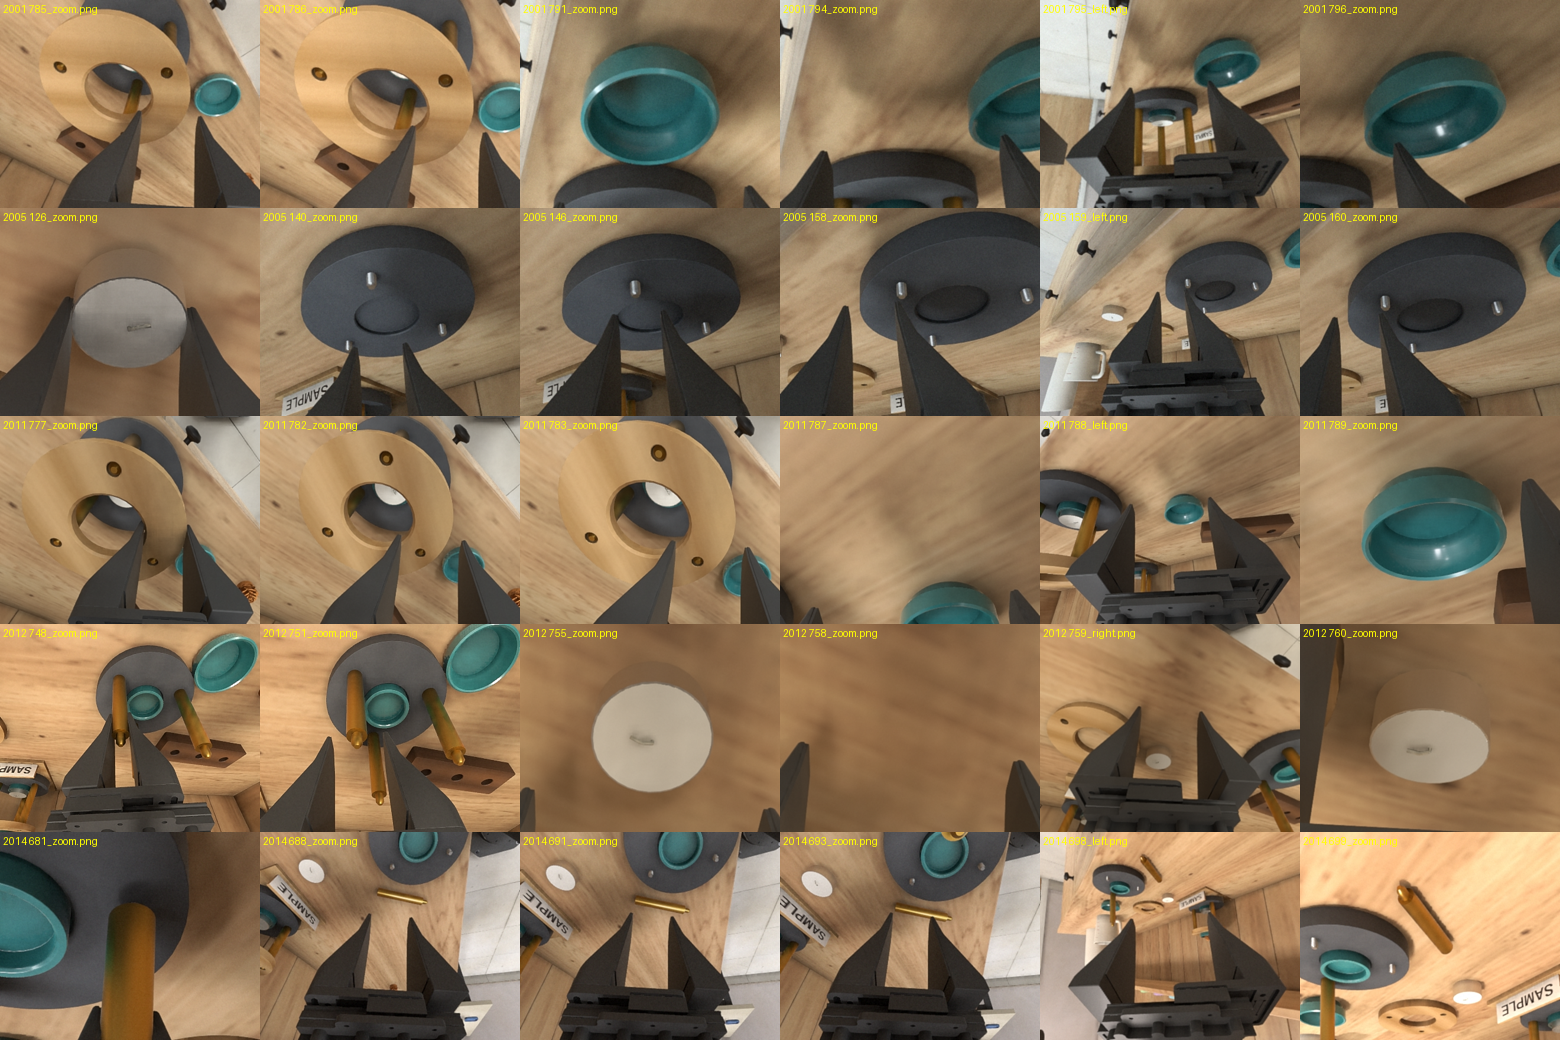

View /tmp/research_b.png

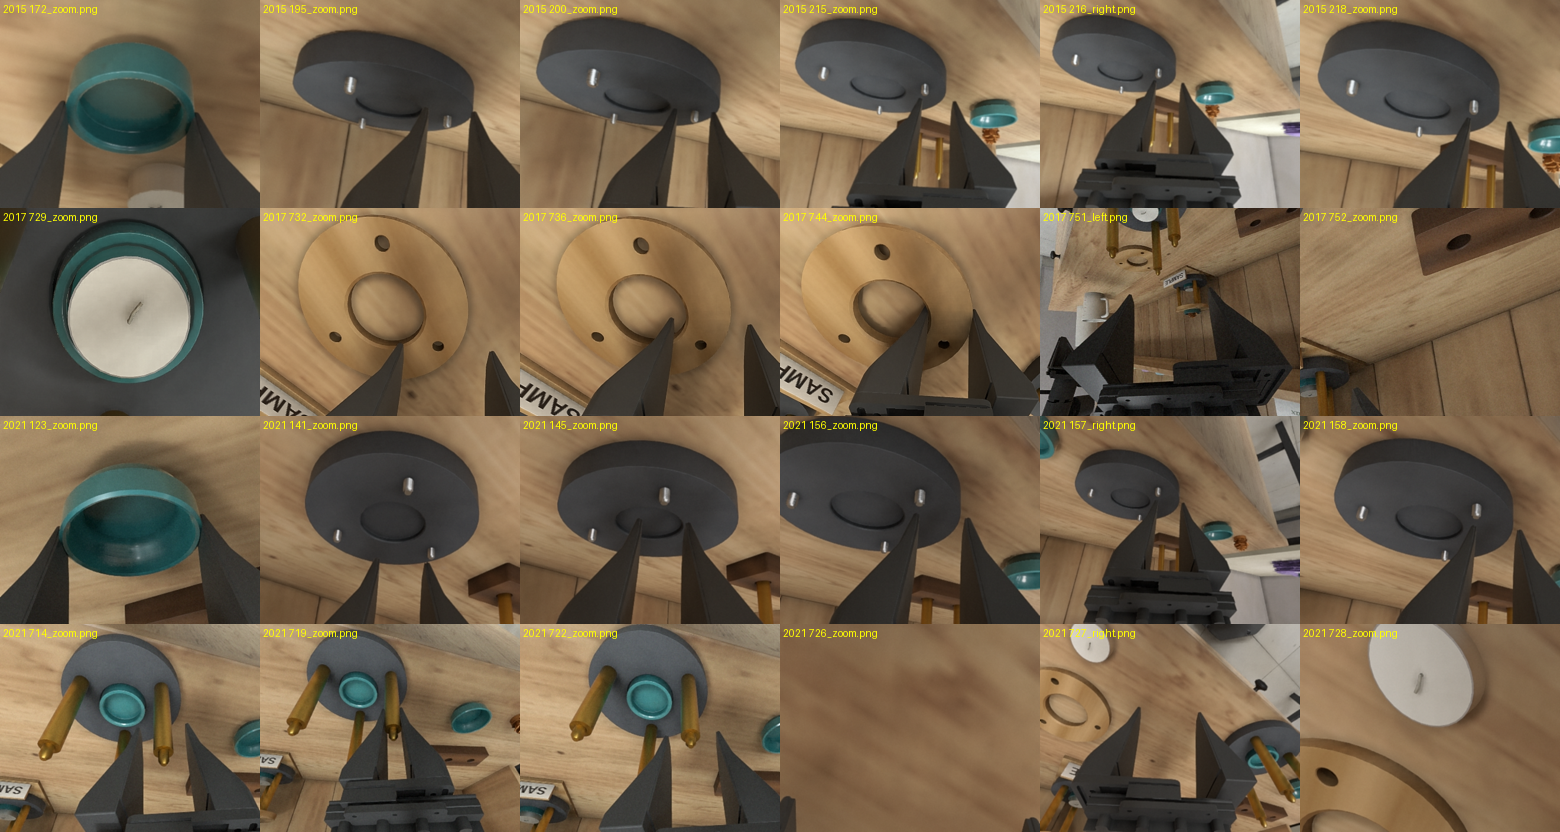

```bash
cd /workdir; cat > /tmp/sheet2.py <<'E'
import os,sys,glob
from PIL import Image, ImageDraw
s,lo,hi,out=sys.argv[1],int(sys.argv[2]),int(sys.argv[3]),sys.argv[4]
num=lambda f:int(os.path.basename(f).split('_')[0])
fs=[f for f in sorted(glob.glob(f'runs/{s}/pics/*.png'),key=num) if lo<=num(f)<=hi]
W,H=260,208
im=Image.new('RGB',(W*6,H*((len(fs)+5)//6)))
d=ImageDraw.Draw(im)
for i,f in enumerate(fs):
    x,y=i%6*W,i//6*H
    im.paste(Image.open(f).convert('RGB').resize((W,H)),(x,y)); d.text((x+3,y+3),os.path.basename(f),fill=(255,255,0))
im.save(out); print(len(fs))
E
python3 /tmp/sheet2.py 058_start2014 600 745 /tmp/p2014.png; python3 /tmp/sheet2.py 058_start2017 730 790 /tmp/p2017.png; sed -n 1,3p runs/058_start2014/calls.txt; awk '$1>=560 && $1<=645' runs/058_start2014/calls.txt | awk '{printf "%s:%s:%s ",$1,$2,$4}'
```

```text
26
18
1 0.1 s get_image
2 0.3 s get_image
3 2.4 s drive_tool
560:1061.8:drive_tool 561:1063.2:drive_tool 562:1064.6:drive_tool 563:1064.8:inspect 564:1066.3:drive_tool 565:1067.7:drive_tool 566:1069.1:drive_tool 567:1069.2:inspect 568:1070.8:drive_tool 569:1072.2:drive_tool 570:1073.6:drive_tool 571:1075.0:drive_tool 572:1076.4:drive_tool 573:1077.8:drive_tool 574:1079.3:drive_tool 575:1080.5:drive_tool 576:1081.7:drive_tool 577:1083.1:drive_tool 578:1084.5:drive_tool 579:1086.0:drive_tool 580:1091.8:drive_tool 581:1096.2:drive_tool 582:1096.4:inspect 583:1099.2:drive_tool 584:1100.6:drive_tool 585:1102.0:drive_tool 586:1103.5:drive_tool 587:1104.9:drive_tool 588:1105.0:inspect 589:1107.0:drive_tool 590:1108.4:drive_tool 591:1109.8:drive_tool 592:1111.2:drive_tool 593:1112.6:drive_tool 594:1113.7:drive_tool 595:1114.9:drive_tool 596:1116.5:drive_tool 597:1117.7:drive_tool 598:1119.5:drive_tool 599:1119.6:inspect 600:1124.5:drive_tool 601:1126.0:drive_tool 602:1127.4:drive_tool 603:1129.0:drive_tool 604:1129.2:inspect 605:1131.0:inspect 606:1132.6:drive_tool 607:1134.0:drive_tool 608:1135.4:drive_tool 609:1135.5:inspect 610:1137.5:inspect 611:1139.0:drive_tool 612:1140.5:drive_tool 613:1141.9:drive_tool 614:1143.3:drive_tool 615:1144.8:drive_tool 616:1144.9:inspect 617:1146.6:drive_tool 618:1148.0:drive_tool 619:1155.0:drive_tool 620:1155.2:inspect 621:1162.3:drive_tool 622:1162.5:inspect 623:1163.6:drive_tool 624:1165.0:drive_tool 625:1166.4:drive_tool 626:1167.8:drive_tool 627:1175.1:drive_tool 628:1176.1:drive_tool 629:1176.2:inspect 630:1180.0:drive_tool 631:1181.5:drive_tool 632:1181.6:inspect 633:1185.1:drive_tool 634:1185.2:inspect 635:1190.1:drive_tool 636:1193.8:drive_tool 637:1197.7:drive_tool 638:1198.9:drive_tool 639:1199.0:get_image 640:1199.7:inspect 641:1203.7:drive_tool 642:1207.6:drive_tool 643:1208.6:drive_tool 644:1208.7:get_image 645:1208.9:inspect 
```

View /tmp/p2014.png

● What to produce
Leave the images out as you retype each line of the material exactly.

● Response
View /tmp/research_b.png


```bash
cd /workdir; cat > /tmp/sheet2.py <<'E'
import os,sys,glob
from PIL import Image, ImageDraw
s,lo,hi,out=sys.argv[1],int(sys.argv[2]),int(sys.argv[3]),sys.argv[4]
num=lambda f:int(os.path.basename(f).split('_')[0])
fs=[f for f in sorted(glob.glob(f'runs/{s}/pics/*.png'),key=num) if lo<=num(f)<=hi]
W,H=260,208
im=Image.new('RGB',(W*6,H*((len(fs)+5)//6)))
d=ImageDraw.Draw(im)
for i,f in enumerate(fs):
    x,y=i%6*W,i//6*H
    im.paste(Image.open(f).convert('RGB').resize((W,H)),(x,y)); d.text((x+3,y+3),os.path.basename(f),fill=(255,255,0))
im.save(out); print(len(fs))
E
python3 /tmp/sheet2.py 058_start2014 600 745 /tmp/p2014.png; python3 /tmp/sheet2.py 058_start2017 730 790 /tmp/p2017.png; sed -n 1,3p runs/058_start2014/calls.txt; awk '$1>=560 && $1<=645' runs/058_start2014/calls.txt | awk '{printf "%s:%s:%s ",$1,$2,$4}'
```

```text
26
18
1 0.1 s get_image
2 0.3 s get_image
3 2.4 s drive_tool
560:1061.8:drive_tool 561:1063.2:drive_tool 562:1064.6:drive_tool 563:1064.8:inspect 564:1066.3:drive_tool 565:1067.7:drive_tool 566:1069.1:drive_tool 567:1069.2:inspect 568:1070.8:drive_tool 569:1072.2:drive_tool 570:1073.6:drive_tool 571:1075.0:drive_tool 572:1076.4:drive_tool 573:1077.8:drive_tool 574:1079.3:drive_tool 575:1080.5:drive_tool 576:1081.7:drive_tool 577:1083.1:drive_tool 578:1084.5:drive_tool 579:1086.0:drive_tool 580:1091.8:drive_tool 581:1096.2:drive_tool 582:1096.4:inspect 583:1099.2:drive_tool 584:1100.6:drive_tool 585:1102.0:drive_tool 586:1103.5:drive_tool 587:1104.9:drive_tool 588:1105.0:inspect 589:1107.0:drive_tool 590:1108.4:drive_tool 591:1109.8:drive_tool 592:1111.2:drive_tool 593:1112.6:drive_tool 594:1113.7:drive_tool 595:1114.9:drive_tool 596:1116.5:drive_tool 597:1117.7:drive_tool 598:1119.5:drive_tool 599:1119.6:inspect 600:1124.5:drive_tool 601:1126.0:drive_tool 602:1127.4:drive_tool 603:1129.0:drive_tool 604:1129.2:inspect 605:1131.0:inspect 606:1132.6:drive_tool 607:1134.0:drive_tool 608:1135.4:drive_tool 609:1135.5:inspect 610:1137.5:inspect 611:1139.0:drive_tool 612:1140.5:drive_tool 613:1141.9:drive_tool 614:1143.3:drive_tool 615:1144.8:drive_tool 616:1144.9:inspect 617:1146.6:drive_tool 618:1148.0:drive_tool 619:1155.0:drive_tool 620:1155.2:inspect 621:1162.3:drive_tool 622:1162.5:inspect 623:1163.6:drive_tool 624:1165.0:drive_tool 625:1166.4:drive_tool 626:1167.8:drive_tool 627:1175.1:drive_tool 628:1176.1:drive_tool 629:1176.2:inspect 630:1180.0:drive_tool 631:1181.5:drive_tool 632:1181.6:inspect 633:1185.1:drive_tool 634:1185.2:inspect 635:1190.1:drive_tool 636:1193.8:drive_tool 637:1197.7:drive_tool 638:1198.9:drive_tool 639:1199.0:get_image 640:1199.7:inspect 641:1203.7:drive_tool 642:1207.6:drive_tool 643:1208.6:drive_tool 644:1208.7:get_image 645:1208.9:inspect 
```

View /tmp/p2014.png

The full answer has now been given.